Introduction: Scaphoid waist and proximal pole fractures that fail to unite are prone to developing avascular necrosis (AVN) of the proximal pole and a flexion or “humpback” deformity with dorsal intercalated instability (DISI) as the proximal pole extends with the lunate and the distal pole flexes. Treatment of these difficult nonunions must restore blood supply and correct carpal alignment to optimize results. The purpose of this study is to update the union rates of scaphoid nonunions with avascular necrosis and collapse treated with medial femoral condyle vascularized bone grafts and review the radiographic and clinical outcomes of the procedure.

Materials & Methods: A retrospective chart review for all patients (n = 49 patients) treated with a vascularized bone graft from the medial femoral condyle for scaphoid nonunion was performed. Pre-operative and post-operative radiographic studies were reviewed and carpal alignment (scaphoid height:length ratio, triangulation intercarpal ratio, revised carpal height, scapholunate and radiolunate angles) measured and time to bony union determined. Pre-operative and post-operative clinical notes were reviewed and range of motion and grip strength compared.

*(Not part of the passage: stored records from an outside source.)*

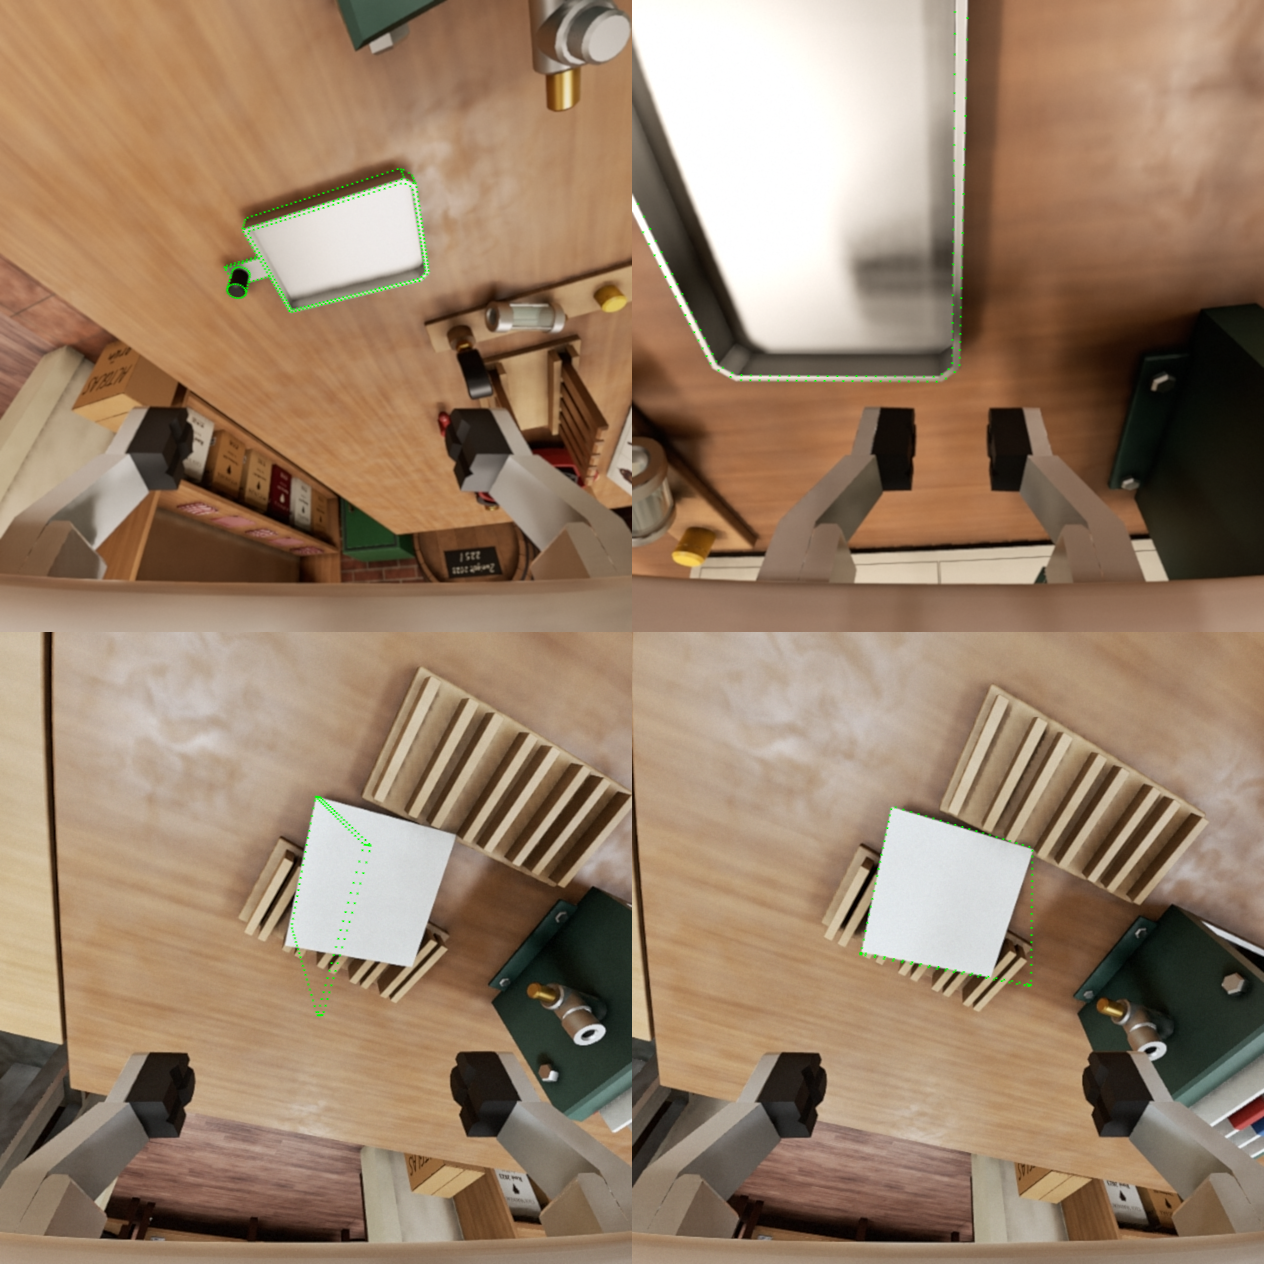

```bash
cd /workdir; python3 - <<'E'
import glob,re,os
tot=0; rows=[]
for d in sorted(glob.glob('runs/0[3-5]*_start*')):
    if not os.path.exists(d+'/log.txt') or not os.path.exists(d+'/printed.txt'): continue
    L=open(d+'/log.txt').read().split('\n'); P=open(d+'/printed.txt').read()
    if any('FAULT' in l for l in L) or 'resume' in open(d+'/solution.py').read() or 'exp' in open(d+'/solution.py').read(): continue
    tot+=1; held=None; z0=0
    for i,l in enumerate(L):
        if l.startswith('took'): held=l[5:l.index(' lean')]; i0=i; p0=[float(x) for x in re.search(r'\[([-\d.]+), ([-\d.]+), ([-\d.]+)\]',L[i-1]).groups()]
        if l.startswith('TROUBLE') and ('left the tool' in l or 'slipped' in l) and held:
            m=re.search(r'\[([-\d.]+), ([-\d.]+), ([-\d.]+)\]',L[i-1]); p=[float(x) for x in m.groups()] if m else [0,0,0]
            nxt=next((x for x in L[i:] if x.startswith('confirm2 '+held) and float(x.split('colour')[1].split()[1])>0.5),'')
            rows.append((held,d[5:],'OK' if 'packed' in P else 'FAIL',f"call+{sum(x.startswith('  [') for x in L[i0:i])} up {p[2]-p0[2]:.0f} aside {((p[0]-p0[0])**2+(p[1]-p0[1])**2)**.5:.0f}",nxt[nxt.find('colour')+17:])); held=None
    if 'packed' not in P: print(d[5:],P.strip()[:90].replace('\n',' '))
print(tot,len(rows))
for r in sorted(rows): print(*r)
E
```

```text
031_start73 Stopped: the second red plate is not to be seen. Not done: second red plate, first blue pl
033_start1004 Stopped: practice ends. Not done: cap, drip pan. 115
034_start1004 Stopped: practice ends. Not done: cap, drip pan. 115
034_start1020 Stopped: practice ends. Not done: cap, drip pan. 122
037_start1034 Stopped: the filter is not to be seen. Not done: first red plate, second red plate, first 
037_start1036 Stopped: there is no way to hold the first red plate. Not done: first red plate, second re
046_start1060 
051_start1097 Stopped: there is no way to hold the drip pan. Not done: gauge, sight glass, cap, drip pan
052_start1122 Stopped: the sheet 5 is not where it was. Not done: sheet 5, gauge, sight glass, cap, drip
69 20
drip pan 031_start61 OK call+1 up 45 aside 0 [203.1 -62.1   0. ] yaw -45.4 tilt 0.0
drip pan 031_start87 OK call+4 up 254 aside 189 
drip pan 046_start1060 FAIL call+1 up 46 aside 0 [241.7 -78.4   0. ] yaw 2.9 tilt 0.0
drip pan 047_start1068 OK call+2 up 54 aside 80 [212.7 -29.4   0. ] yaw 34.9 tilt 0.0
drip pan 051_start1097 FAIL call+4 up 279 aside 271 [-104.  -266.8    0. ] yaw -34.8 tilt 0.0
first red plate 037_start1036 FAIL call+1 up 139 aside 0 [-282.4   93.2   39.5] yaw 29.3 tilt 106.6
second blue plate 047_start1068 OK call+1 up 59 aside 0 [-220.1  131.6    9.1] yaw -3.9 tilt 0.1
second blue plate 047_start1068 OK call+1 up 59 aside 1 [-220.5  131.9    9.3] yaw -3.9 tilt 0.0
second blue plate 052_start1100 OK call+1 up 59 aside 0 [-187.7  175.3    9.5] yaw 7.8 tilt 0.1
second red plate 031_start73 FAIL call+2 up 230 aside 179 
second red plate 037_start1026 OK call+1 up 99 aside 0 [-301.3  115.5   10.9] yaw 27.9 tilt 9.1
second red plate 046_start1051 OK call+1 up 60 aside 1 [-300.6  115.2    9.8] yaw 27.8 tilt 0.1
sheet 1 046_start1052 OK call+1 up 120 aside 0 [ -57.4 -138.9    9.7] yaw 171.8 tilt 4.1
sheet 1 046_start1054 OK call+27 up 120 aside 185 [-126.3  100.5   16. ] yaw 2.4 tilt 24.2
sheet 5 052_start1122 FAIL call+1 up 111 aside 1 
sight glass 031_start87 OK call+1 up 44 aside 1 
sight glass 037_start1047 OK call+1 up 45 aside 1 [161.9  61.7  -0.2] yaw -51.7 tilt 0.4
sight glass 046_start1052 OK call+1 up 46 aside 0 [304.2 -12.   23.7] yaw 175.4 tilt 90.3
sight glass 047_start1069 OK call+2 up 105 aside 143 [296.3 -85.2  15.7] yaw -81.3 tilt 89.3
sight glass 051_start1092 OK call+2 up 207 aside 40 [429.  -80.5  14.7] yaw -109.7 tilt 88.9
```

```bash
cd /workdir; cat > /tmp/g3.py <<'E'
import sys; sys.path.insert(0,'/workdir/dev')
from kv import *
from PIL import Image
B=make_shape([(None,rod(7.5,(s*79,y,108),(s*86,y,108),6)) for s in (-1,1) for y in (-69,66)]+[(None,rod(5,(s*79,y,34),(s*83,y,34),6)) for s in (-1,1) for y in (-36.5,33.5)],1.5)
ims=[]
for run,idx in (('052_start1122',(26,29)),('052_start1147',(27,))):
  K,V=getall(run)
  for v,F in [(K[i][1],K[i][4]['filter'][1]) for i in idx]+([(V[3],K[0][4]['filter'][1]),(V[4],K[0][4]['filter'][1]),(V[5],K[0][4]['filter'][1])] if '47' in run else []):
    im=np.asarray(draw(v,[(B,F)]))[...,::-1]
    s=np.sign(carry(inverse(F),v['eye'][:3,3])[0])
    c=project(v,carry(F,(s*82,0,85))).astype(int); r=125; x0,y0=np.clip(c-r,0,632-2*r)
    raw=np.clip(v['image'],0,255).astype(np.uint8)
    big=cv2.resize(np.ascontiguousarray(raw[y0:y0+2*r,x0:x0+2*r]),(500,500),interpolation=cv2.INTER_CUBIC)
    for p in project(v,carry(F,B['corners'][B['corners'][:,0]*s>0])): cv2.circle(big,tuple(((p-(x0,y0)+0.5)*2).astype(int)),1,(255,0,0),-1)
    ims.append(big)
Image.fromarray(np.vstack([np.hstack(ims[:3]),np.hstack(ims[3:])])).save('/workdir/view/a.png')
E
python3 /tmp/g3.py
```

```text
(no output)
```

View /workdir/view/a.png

Results: Forty six (94%) of the 49 patients with nonunion went on to unite at an average of 15 weeks (range 6-56 weeks) post-operatively. Eleven patients required subsequent procedures (2 scaphoidectomy and four-corner fusion for persistent nonunion and fragmentation, 2 subsequent bone grafting procedures to achieve union, 4 screw removal or exchange, 1 wrist arthroscopy, 1 radial styloidectomy, 1 posterior interosseous neurectomy, 5 K-wire removal,). Scaphoid geometry and carpal alignment improved significantly (p<0.05) post-operatively. Range of motion was not significantly changed post-operatively. Grip strength improved from 64% to 86% of the contralateral side post-operatively (p<0.001).

Conclusions: Vascularized bone grafts from the medial femoral condyle are useful in restoring scaphoid geometry and achieving a high rate of union in the challenging subset scaphoid nonunions complicated by AVN and humpback deformity.